Global agricultural production will need to rise by 70% in order to keep up with this increase.

In Africa, agriculture represents nearly 30% of the continent’s GDP and employs almost 60% of its labor force. However, its productivity is very often at risk due to various factors such as climate change, the mobility of rural youth populations migrating to cities and sometimes-difficult access to water in these areas.

Therefore, some African entrepreneurs are working to improve working conditions and farmers’ performance. These young startups revolutionize the industry thanks to new technologies providing much more accurate weather forecasts, projecting aerial and drone images and even making use of information about the quality of farmland.

This development is dependent upon two aspects: Big Data & access to new technologies.

These two aspects have one thing in common: information sharing promoted by openness to the Internet of Things, making these technologies more accessible.


Access to Big Data

This is the basis of most innovations, given the flow of new information that contributes to the development of new decision-making, enforcement and web service tools.

Kenyan startup UjuziKilimo offers farmers “intelligent” data analysis. It collects data on soil quality and weather that supports decision-making in real time and informs farmers via interactive text messages, providing precise details.

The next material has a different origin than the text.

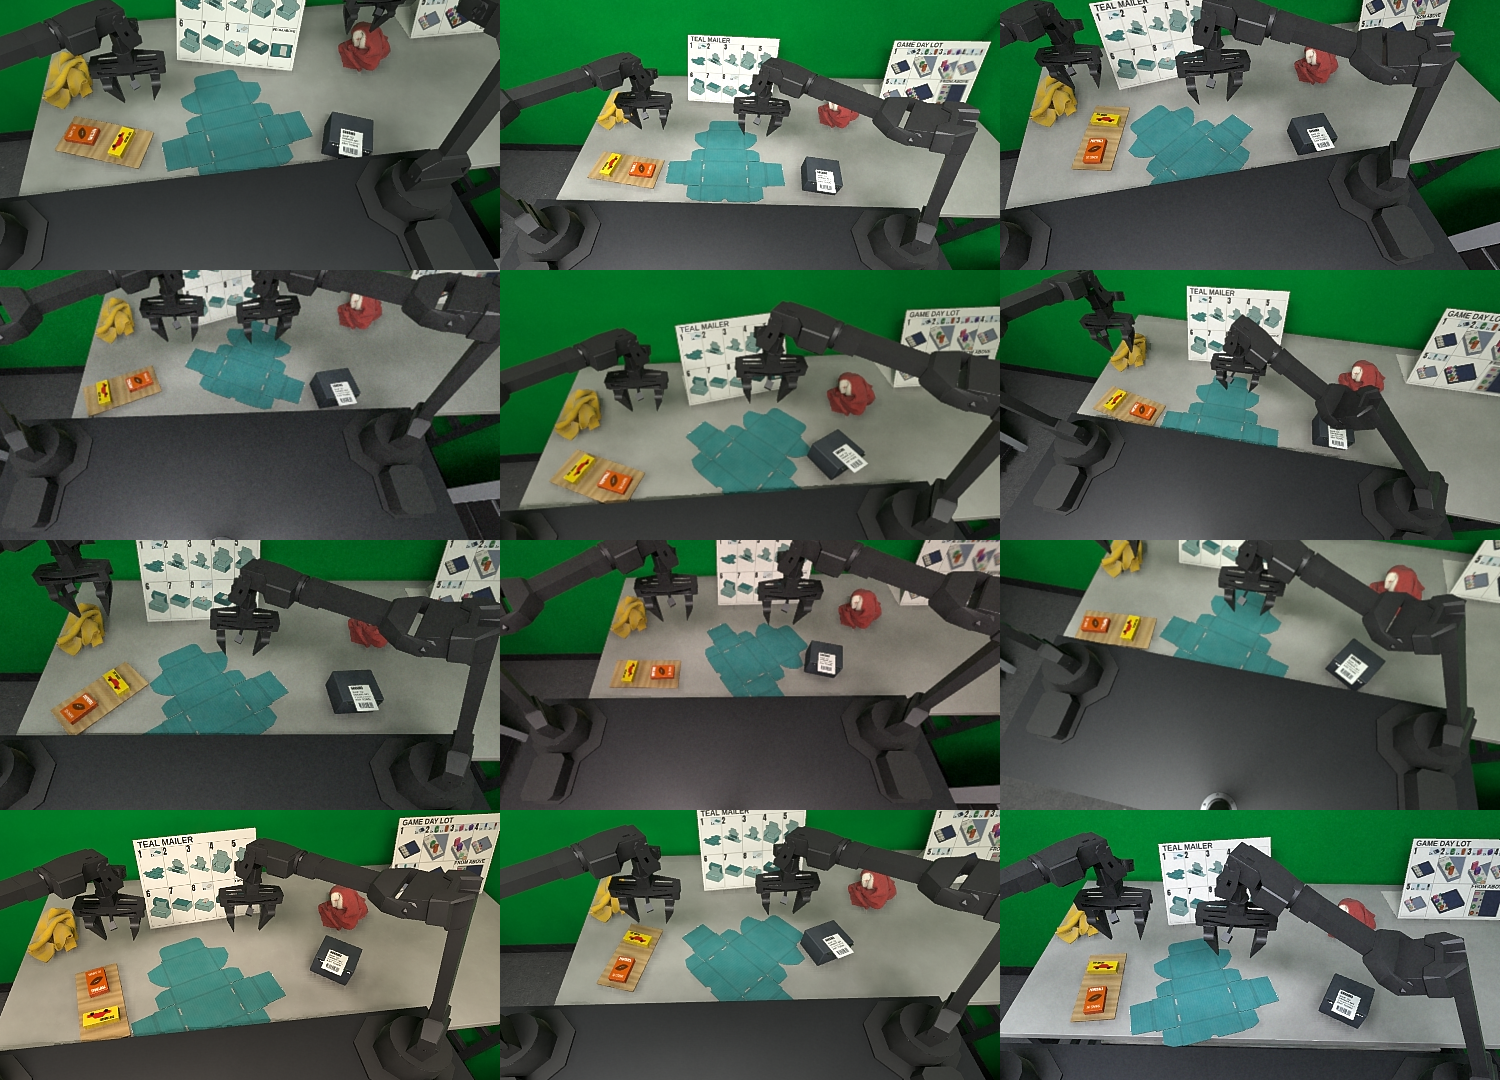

This helps to reduce waste as well as enables those in the farming industry to be informed about market development.


Access to New Technologies

Nigerian startup Zenvus evaluates and analyzes certain data relevant to land use such as its temperature, nutrients and health from a vegetation standpoint. This information also helps farmers to optimize the treatment of their agricultural operations through better irrigation and the use of appropriate fertilizers, boosting their performance.

Armed and full of hope, Africa enters this new green revolution. But still, a major obstacle remains before we put these practices into action across the continent: the need to persuade those in the farming industry of the value of this new expertise. Some are still resistant to change, so a few more years of dialogue and learning are needed to raise awareness on the merits of these new approaches among farmers.